As the exercise drew to a close, U.S. Army 1st Sgt. Tim Farrow, a flight paramedic with the Vermont Army National Guard and the noncommissioned officer in charge of the MEDREX, learned that a local Senegalese man working at the gas station near the team’s hotel had been living with severe pain because he could not afford dental treatment. Farrow coordinated care between the patient, the Senegalese military hospital, and Austrian dental personnel participating in the exercise, who provided treatment pro bono.
Farrow said interactions like that extended the mission's impact beyond the hospital walls and strengthened relationships within the local community.
“Those are the things that we hope will go back to the citizens in the neighborhoods of Ziguinchor and greater Senegal and bolster the rapport that our nations will be maintaining in years to come,” Farrow said.
“I am just so incredibly proud of what this MEDREX team has done,” Farrow said. “Our U.S. forces, our Austrian partners and our Italian partners are all such caring, compassionate and giving people. They brought every last ounce of themselves to the table for everybody we worked with, and I could not be prouder of what they’ve done.”

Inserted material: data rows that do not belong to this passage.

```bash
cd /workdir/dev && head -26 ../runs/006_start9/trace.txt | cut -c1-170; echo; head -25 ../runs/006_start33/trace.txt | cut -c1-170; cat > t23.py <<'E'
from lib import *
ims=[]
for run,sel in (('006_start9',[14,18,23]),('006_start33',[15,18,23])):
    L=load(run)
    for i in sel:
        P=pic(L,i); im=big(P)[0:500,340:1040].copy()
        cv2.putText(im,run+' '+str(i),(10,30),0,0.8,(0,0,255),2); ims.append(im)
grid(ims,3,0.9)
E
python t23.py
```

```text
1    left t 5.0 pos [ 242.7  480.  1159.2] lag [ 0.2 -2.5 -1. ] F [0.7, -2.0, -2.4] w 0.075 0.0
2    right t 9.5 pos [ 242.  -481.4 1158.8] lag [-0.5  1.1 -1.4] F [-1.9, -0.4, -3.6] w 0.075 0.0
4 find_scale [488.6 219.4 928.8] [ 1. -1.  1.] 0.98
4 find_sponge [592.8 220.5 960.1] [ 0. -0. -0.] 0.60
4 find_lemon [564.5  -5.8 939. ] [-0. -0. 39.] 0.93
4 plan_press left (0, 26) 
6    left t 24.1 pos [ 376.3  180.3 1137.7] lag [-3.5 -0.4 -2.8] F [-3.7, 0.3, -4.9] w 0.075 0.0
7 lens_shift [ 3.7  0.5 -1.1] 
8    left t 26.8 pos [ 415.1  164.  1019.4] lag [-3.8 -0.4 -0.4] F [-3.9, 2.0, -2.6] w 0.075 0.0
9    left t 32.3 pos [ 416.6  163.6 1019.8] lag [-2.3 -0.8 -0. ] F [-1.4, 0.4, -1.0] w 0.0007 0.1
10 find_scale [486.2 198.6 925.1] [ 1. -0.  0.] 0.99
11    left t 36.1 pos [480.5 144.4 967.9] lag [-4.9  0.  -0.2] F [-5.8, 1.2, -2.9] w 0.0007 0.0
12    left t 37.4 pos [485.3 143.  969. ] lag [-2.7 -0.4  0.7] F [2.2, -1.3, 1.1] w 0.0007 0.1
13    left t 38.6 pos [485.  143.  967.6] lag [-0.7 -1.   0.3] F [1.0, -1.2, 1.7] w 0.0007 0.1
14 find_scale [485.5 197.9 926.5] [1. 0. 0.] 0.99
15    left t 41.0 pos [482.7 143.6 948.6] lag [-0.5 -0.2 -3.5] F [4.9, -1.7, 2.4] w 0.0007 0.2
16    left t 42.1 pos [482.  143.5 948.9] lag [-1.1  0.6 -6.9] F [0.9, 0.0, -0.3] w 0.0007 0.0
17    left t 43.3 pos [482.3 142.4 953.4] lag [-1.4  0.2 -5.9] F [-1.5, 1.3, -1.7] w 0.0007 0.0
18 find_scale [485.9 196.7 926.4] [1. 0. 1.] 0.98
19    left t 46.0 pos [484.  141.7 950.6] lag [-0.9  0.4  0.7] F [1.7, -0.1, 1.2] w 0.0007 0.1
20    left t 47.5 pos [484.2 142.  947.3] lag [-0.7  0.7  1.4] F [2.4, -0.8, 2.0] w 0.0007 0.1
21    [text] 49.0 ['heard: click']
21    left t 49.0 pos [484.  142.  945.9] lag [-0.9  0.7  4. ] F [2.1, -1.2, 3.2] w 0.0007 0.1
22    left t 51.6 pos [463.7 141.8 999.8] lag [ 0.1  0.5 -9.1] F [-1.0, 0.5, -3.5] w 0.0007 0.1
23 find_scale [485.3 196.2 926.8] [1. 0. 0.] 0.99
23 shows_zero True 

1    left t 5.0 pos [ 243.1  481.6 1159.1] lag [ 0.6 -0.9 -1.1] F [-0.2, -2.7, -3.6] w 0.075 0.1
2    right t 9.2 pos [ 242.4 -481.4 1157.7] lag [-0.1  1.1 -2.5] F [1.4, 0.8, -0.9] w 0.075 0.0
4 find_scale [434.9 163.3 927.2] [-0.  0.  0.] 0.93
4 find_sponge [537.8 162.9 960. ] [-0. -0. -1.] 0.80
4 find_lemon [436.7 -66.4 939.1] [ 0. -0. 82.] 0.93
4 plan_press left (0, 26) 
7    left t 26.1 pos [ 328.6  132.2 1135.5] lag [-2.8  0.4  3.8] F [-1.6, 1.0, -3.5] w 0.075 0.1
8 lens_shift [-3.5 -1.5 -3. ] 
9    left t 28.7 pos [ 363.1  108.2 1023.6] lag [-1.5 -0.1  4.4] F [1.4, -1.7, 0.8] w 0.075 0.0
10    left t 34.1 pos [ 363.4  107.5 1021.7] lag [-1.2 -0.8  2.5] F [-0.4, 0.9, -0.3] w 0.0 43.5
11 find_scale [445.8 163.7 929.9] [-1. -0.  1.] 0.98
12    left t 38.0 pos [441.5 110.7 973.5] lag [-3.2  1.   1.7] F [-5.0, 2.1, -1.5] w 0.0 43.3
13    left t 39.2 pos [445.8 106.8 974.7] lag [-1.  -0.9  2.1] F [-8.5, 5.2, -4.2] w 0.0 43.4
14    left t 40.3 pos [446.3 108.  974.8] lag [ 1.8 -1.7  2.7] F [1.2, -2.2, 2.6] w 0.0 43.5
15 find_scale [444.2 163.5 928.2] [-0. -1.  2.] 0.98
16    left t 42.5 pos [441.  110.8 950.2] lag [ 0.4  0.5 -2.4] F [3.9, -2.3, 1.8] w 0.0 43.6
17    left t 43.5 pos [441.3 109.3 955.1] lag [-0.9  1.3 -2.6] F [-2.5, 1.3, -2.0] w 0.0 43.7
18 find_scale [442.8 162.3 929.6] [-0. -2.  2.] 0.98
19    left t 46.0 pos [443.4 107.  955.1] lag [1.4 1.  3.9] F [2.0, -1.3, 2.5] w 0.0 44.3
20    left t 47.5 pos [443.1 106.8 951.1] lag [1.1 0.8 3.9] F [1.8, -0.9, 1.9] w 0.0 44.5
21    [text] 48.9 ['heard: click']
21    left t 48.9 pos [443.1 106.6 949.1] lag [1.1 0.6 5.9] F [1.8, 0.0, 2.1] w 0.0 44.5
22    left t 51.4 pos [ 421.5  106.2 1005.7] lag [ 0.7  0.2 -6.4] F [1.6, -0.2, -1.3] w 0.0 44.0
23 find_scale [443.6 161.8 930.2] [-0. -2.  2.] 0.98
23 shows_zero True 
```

U.S. Army Col. Christopher Gookin, commander of the Vermont National Guard Medical Readiness Detachment, said the mission strengthened readiness while allowing medical teams to work directly with Senegalese partners in clinical environments.
“That’s the greatest strength of these Medical Readiness Exercise missions — not just what is provided, but what is gained through partnership,” Gookin said.
Conducted during African Lion 2026, or AL26, the MEDREX highlighted the Vermont National Guard’s State Partnership Program relationships with Senegal and Austria, bringing partner forces together in Senegal for multinational medical training while allowing medical personnel from the United States, Senegal, Austria and Italy to strengthen multinational readiness capabilities and exchange medical knowledge in resource-constrained environments.
AL26 is U.S. Africa Command's largest annual joint exercise, designed to strengthen the collective security capabilities of the U.S., African nations, and global allies. Co-led by U.S. Army Southern European Task Force, Africa (SETAF-AF) from April 20 to May 8, 2026, and hosted in Ghana, Morocco, Senegal and Tunisia, AL26 involved over 5,600 personnel from more than 40 nations, using innovation to drive partner-led regional security.